Last year Gildan Activewear Inc.,  a Montreal-based T-shirt manufacturer, spent about $1 million on advertising in the U.S. On Sunday, it will spend nearly four times that amount for just one spot on television’s biggest event—the Super Bowl.

Gildan is one of a handful of lesser-known marketers that every year roll the dice with huge bets on the big game in hopes that exposure to the huge audience—a record 111 million people last year—will raise their public profiles.

A spot on the broadcast isn’t cheap. This year, 30 seconds of ad time during the game, which is being broadcast by CBS Corp.’s CBS network, is selling for about $3.8 million, up from the $3.5 million the same time fetched last year, according to media buyers.

Considering that the ads get almost as much attention as the game the day after, that’s not a bad investment.

UPDATE (James Joyner): Atlantic business editor Derek Thompson argues that the price should be higher.

The quantitative argument for Super Bowl ads being reasonably priced would proceed with some simple math. More than 100 million people watch the Super Bowl. Compare that to 20 million people, on average, watching Sunday Night Football in 2012; or 12 million watching The X-Factor; or 4 million watching 30 Rock. On a per-person, per-30-second basis, those numbers suggest that a Super Bowl viewer is worth twice as much as somebody watching The X-Factor or 30 Rock (which can be DVR’d, so the ads can be skipped) — or 33 percent more valuable than somebody watching a Sunday Night Football game.

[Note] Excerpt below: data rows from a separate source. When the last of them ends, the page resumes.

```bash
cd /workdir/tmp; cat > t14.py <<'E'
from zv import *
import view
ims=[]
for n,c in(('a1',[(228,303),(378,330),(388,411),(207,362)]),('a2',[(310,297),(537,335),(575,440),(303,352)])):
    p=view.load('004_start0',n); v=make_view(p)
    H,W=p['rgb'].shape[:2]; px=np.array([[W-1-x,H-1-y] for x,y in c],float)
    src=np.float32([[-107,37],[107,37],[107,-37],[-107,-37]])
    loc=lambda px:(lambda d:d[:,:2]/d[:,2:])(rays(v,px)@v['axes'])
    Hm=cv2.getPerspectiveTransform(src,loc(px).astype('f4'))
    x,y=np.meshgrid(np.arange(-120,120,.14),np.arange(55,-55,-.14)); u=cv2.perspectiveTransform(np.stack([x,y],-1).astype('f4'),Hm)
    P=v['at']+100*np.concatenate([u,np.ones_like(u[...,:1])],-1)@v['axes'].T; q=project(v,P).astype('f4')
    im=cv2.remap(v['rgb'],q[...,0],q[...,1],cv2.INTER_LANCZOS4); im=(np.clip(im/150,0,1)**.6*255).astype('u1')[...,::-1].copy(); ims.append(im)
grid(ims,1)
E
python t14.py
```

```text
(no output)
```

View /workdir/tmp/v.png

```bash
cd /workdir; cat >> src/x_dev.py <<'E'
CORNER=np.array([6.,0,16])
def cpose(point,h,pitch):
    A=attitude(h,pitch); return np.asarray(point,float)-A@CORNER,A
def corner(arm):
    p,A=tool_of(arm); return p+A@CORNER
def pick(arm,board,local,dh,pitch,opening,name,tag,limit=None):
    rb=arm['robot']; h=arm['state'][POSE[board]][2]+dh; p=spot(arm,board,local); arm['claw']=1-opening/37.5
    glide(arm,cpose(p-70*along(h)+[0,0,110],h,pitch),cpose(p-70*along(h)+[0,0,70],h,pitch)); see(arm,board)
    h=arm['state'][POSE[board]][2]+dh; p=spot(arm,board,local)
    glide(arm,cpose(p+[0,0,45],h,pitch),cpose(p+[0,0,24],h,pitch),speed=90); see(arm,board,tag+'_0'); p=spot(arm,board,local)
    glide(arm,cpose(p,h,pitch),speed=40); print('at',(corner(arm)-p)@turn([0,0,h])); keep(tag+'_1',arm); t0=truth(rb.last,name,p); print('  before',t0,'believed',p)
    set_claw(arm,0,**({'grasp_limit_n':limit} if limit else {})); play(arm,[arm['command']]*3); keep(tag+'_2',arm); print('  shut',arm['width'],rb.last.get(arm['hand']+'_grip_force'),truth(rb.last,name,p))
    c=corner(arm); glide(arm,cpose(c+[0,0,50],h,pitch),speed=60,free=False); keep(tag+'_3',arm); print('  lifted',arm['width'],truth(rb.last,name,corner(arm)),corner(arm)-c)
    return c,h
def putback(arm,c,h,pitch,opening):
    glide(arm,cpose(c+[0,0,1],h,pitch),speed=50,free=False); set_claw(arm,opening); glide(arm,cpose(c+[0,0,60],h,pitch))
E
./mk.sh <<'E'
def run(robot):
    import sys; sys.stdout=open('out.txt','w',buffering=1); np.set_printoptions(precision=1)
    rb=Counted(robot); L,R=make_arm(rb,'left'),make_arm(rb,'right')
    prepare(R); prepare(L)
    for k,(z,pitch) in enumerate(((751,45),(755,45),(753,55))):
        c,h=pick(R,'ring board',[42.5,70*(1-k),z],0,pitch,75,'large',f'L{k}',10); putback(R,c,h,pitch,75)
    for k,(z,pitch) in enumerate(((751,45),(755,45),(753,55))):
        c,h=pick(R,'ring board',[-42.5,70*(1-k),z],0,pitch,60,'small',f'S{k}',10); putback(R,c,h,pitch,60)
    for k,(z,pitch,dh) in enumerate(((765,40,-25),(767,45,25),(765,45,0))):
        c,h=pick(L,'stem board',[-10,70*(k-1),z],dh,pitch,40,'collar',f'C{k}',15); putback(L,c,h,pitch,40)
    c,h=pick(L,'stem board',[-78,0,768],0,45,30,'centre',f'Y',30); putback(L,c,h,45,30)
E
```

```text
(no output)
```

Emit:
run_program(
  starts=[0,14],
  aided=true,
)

But the quantitative approach isn’t sufficient to reveal the true value of Super Bowl advertising, because Super Bowl ads are qualitatively different from practically every other advertising event on your computer screen or television screen. To understand why, go back to the first sentence of this article: “The typical conversation about Super Bowl ads…” Stop right there. Appreciate how amazing it is that you didn’t flinch when you read that phrase.

Despite marketers’ best intentions, the fundamental relationship between consumers and ads is the act of ignoring. But people actually talk about Super Bowl ads, on purpose. They discuss them, analyze them, rank them. The New York TimesThe Daily BeastEntertainment WeeklyThe Huffington Post … sites that hardly mention Madison Avenue 364 days of the year suddenly transform, for one morning, into Ad Week and give drooling close-up coverage to Super Bowl ads.

When else do advertisements get their own advertisements?

Aside from the fact that Super Bowl ads have become an event in and of themselves, there’s another difference: most of us are recording our television these days and fast-forwarding through our commercials. There’s not a single scripted program that I watch “live.” Sports, though—and especially major events like playoff games—must be seen in real time to get the full effect. That means people are seeing the ads whether they want to or not.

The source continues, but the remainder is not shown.